Radioaktivität mit Respekt begegnen

Nun ist Hampel selbst Betriebsleiterin eines Forschungsreaktors. Wie steht es um den? Die Fragen zum deutschen Stresstest wurden für den TRIGA beantwortet, die Antwort steht noch aus. Eine Betriebstemperatur von 250 Grad Celsius kann er nicht übersteigen. Bei Fukushima lagen die kritischen Werte etwas unter der 2.000-Grad-Marke. "Unser Reaktor ist vollkommen beherrschbar", sagt Hampel. Unter anderem arbeiten hier Wissenschaftler an der Verbesserung von Solarzellen. Zauner führt regelmäßig Schulklassen durch die Anlage, denen er sein Credo vermittelt: "Ihr müsst Radioaktivität mit Respekt begegnen, aber nicht mit Angst."

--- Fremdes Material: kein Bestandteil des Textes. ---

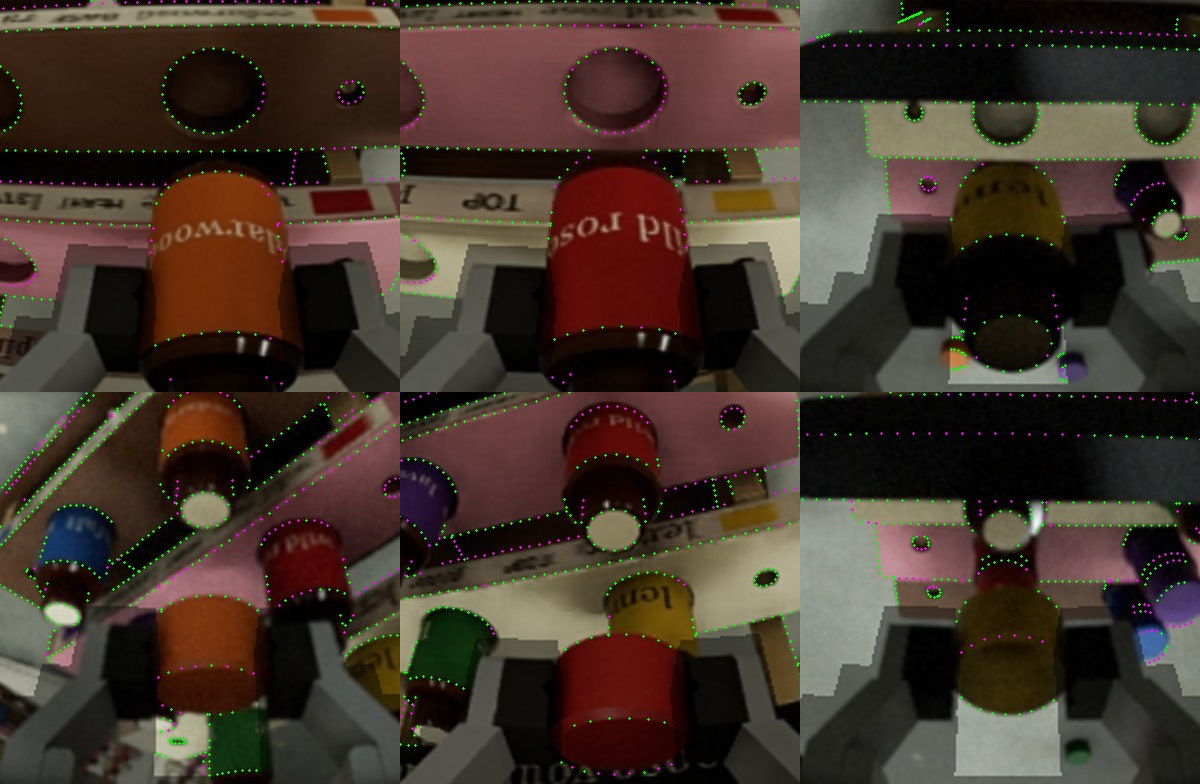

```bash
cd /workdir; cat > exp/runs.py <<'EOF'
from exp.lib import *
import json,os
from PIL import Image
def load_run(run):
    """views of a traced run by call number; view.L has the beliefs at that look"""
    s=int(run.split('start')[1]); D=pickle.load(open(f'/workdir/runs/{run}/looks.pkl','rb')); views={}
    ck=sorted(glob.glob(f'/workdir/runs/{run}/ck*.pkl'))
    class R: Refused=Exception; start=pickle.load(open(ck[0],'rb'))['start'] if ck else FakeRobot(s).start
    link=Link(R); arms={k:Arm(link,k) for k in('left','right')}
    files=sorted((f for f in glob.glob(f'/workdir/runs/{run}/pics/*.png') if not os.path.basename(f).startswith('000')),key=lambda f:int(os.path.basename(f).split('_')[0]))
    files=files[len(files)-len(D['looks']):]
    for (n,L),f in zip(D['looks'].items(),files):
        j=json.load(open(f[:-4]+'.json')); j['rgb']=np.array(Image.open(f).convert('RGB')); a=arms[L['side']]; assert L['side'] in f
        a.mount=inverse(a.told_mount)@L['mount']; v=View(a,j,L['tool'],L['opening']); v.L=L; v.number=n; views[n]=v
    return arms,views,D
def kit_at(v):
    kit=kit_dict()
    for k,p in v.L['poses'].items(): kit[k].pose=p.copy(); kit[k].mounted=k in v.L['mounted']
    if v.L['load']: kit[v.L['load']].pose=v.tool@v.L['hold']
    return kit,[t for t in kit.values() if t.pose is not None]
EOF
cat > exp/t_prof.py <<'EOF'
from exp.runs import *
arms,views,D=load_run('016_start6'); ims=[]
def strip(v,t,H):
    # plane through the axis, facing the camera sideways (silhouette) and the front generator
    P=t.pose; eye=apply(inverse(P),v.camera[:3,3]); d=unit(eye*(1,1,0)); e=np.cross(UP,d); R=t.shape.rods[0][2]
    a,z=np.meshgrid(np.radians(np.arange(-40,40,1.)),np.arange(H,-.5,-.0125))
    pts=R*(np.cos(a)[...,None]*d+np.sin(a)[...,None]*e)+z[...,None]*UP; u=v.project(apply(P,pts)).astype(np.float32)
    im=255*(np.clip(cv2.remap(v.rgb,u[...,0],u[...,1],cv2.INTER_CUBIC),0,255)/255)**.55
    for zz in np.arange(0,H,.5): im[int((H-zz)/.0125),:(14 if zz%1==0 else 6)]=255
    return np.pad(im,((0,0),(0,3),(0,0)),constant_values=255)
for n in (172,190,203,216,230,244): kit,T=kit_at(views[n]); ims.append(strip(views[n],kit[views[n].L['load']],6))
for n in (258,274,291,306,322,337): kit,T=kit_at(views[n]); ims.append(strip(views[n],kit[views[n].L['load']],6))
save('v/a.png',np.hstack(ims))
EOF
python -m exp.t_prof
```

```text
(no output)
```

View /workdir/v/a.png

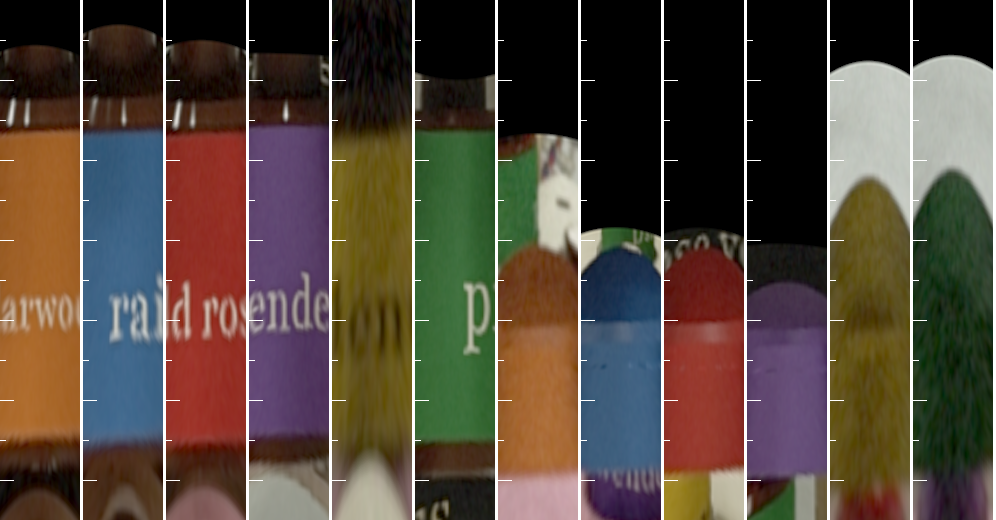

Die Angst habe viel Schaden angerichtet. "Die Medien ließen uns keine Zeit, genau zu schauen, zu analysieren", kritisiert Hampel. Das Symposium soll ein Schritt in die richtige Richtung sein, eine Gelegenheit zur rationalen Einschätzung. Denn Fachleute wie Hampel fragen sich längst: "Sind wir als Mensch dieser Technik gewachsen?"